Он задал вопрос очень тихо, но его голос явственно отдавал металлом.
– Я следил за боем, господин майор, – просто ответил фон Тиссен, – залез на старую березу возле своего блиндажа и оттуда наблюдал в бинокль!
– Разве можно было что-либо разглядеть в такой темноте, да еще и на расстоянии около километра?
– Насчет остальных не знаю, – улыбнулся Эрих, – но я вижу ночью, как днем, у меня получилось! К тому же светила луна…
– Достаточно, обер-лейтенант, все ясно! – оборвал фон Тиссена майор, подкрепив слова характерным, не допускающим возражений, жестом. – Ваше мнение обязательно будет учтено в ходе дальнейших разбирательств!
Ридель поправил на голове фуражку и, посмотрев уже на Хагена, с нескрываемой угрозой добавил:
– Не радуйтесь, лейтенант! Адвокат фон Тиссен вам все равно не поможет! Я лично буду настаивать на том, что именно вы виновны в срыве операции!
Гюнтер, наплевав на звания, хотел жестко ему возразить, но в последний момент сдержался, увидев, как обер-лейтенант, прижав к губам указательный палец и едва ли не подпрыгивая за спиной у майора, яростно вертит головой, призывая Хагена к молчанию. Что касается Риделя, то он истолковал реакцию лейтенанта, а точнее, ее отсутствие на свои последние слова, как некое согласие с ними или даже «безоговорочную капитуляцию», чего, собственно и добивался. И потому, взглянув на подчиненного свысока и всеми фибрами впитывая одержанную, как ему казалось, только что моральную победу, командир батальона решил изобразить, будто его появление на передовой обусловлено в первую очередь глобальными проблемами, а прессинг, которому подвергся Гюнтер Хаген, – всего лишь мелкий незначительный эпизод, своего рода этакая развлекательная увертюра.
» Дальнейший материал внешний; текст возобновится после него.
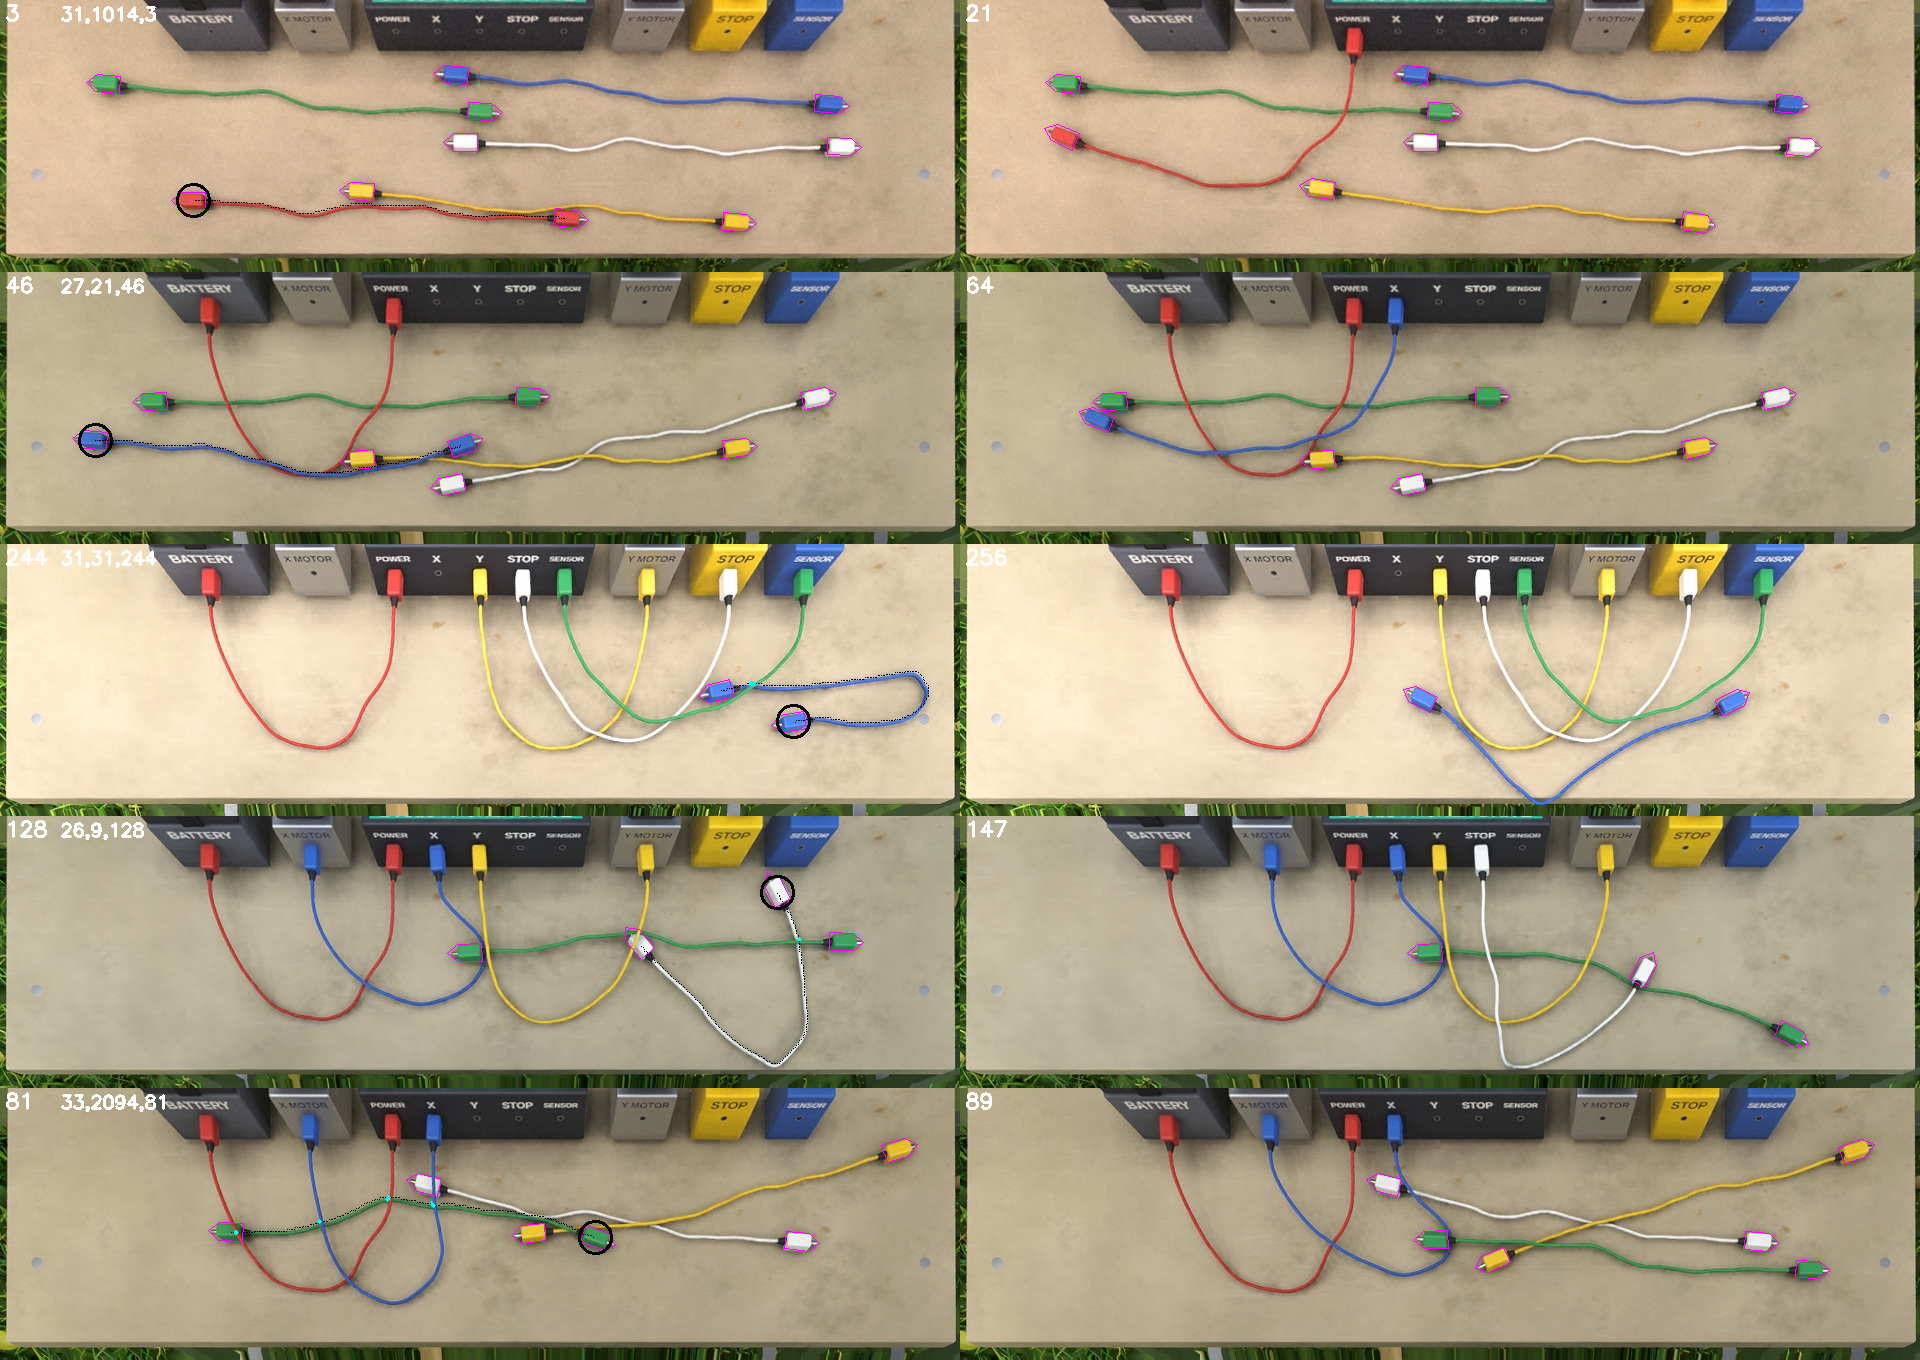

– Ну что же, – совершенно иным, чем тридцать секунд назад, тоном произнес он, – теперь, лейтенант, когда точки над «и» расставлены, я бы хотел услышать доклад и ознакомиться с данными насчет выявленных вами замаскированных огневых точек противника!
– Ночью слишком много стреляли, и запомнить, кто и откуда палил, было весьма затруднительно, – ровным голосом ответил Хаген, при этом словно бы невзначай опустив словосочетание «господин майор».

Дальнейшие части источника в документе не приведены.